I did visit. Took samples.”
“And
spooked my mum. Why?”
“She
lied to me,” said Slowey, biting his lip. “I don’t quite know why, but she lies
consistently and well about that night. Jeremy kept trying to reveal something
but she won’t allow it. I wanted an interview but fingerprints weren’t a bad
second prize.”
“You
presume a lot, don’t you?” she said.
“Yes,
Sharon, I do; but that doesn’t mean I’m wrong. You’re not outraged by my
suggestion. You’re not even surprised. I think that’s because you agree with
me.

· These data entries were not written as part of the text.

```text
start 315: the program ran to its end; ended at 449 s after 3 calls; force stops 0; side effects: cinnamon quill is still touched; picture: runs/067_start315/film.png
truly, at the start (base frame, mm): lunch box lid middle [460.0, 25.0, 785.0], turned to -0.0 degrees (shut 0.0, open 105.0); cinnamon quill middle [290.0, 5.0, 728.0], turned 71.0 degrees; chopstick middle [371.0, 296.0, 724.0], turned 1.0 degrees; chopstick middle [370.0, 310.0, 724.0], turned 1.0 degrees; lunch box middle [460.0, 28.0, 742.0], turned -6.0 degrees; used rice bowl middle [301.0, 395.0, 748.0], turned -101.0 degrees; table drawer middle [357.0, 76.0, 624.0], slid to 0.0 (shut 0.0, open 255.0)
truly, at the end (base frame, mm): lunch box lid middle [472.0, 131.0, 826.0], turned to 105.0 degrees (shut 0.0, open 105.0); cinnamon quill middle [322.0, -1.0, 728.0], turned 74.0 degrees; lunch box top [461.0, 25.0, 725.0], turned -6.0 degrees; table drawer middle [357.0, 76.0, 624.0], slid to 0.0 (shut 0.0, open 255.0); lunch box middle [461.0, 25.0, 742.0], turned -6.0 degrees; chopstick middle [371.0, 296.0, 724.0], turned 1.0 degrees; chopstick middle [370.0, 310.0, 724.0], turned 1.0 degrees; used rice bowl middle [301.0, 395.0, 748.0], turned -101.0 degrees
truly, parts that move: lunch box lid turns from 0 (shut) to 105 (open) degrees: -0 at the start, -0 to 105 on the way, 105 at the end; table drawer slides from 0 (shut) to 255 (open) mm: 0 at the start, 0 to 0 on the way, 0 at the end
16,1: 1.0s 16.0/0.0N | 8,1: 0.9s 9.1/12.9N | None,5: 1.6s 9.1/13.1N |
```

If you didn’t, and your brother was a client, you’d have stonewalled. Instead,
you’re helping us. You know something’s wrong and you need to put it right,
perhaps even more than we do.”
“I’ve
said I’ll help.” Sharon stood, brushed past Harkness and reached for her
jacket. “You should get me into your car before I remember who I am.”
Jeremy
endured this imperfectly formed and plodding world with an impatience that
could barely be contained. His mind had wound itself too tightly and its
fantastic confusion of wheels, levers and cogs could not be tinkered with lest
they be wholly un-sprung. Fizzing and ticking, kinetic energy drove his
flittering mind, his twitching hands, the anxious clamping of his teeth and his
stamping and shuffling feet. His intelligence loomed vast yet disorderly, and
marshalling it into external order consumed him.
They’d
collected Jeremy from the specialist care centre he periodically visited in a
leafy village a few miles north of the ring road. Sharon had chivvied him into
their car with repeated assurances that not only had his mother planned this trip
out for him, but she had also written it into her diary ever so neatly; if he
didn’t go, it would have to be erased or scribbled out and then the whole diary
would no longer be all neat and tidy.